The bad news is that a really smelly snake might be one of Texas’ venomous ones — the cottonmouth water moccasin.

Waco-area residents and people in wetter, eastern counties are more likely to see water moccasins than people in other parts of the state.

The Eastern hognose snake (above) is often mistaken by Waco-area gardeners to be the venomous cottonmouth, which is known to possess a skunklike odor.
The Eastern hognose snake (above) is often mistaken by Waco-area gardeners to be the venomous cottonmouth, which is known to possess a skunklike odor.
Jim Mone/Associated Press

But Joel Sanchez, field supervisor for animal control in Waco, said the Eastern hognose snake, similar in appearance to the venomous water moccasin, is the more likely culprit.

He said he sometimes hears about that snake from people living near the lake and they confuse it with the water moccasin.

Main diet

The hognose snake’s main diet is frogs and it rarely bites people.

About that smell: Tom Regner of Austin, who ferrets out venomous snakes from buildings for commercial clients statewide, said the cottonmouth has a stench.

“It’s sweet and foul, a skunklike smell, especially if provoked,” Regner said. “Many times I have smelled them before I’ve found them.”

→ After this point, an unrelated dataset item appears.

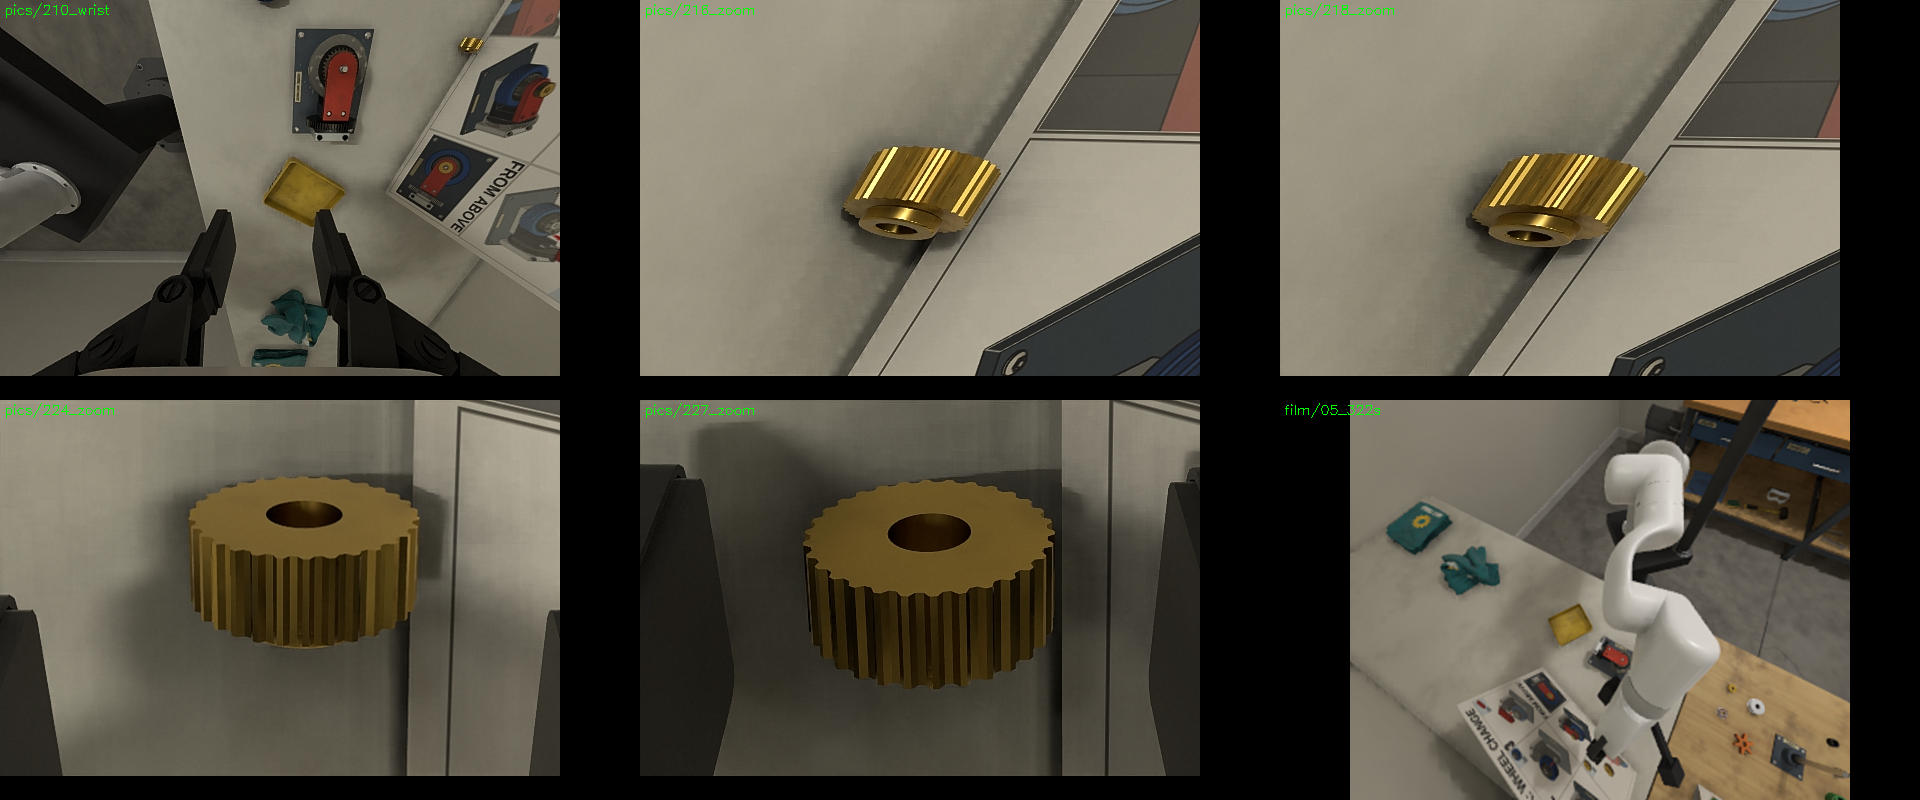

He does not recall a particular rattlesnake odor, though, and cautioned that not all rattlesnakes make a sound.

That’s good to keep in mind because rattlesnakes are almost everywhere, including Waco.

The other two types of venomous snakes in Texas are copperheads and coral snakes, which area residents are less likely to come upon.

While many gardeners might be seeking ways to get snakes out of the backyard, people who really know snakes, such as Regner, bring them in. He uses beneficial, nonvenomous snakes for rodent control.

Many of the snakes Sanchez faces in Waco are Texas rat snakes, which switch their tail like a rattlesnake and have a box-pattern on their back that many people confuse with the diamond pattern on a rattler.

Rat snakes made up the majority of his snake calls last year. He has had few calls so far this spring.

In the home

If the snake is inside your home, Waco animal control will respond or, after hours, send out a patrol car if one is available, Sanchez said.

But if the snake in your backyard or compost pile is one of the nonharmful varieties, it’s best to leave it alone.

It may make your skin crawl, but it will get rid of rats and other critters invading your compost pile and yard.

If you fear snakes, watch for them mainly on cool mornings because if your compost pile is hot (as it should be if it’s working properly), snakes will crawl on top of it for warmth.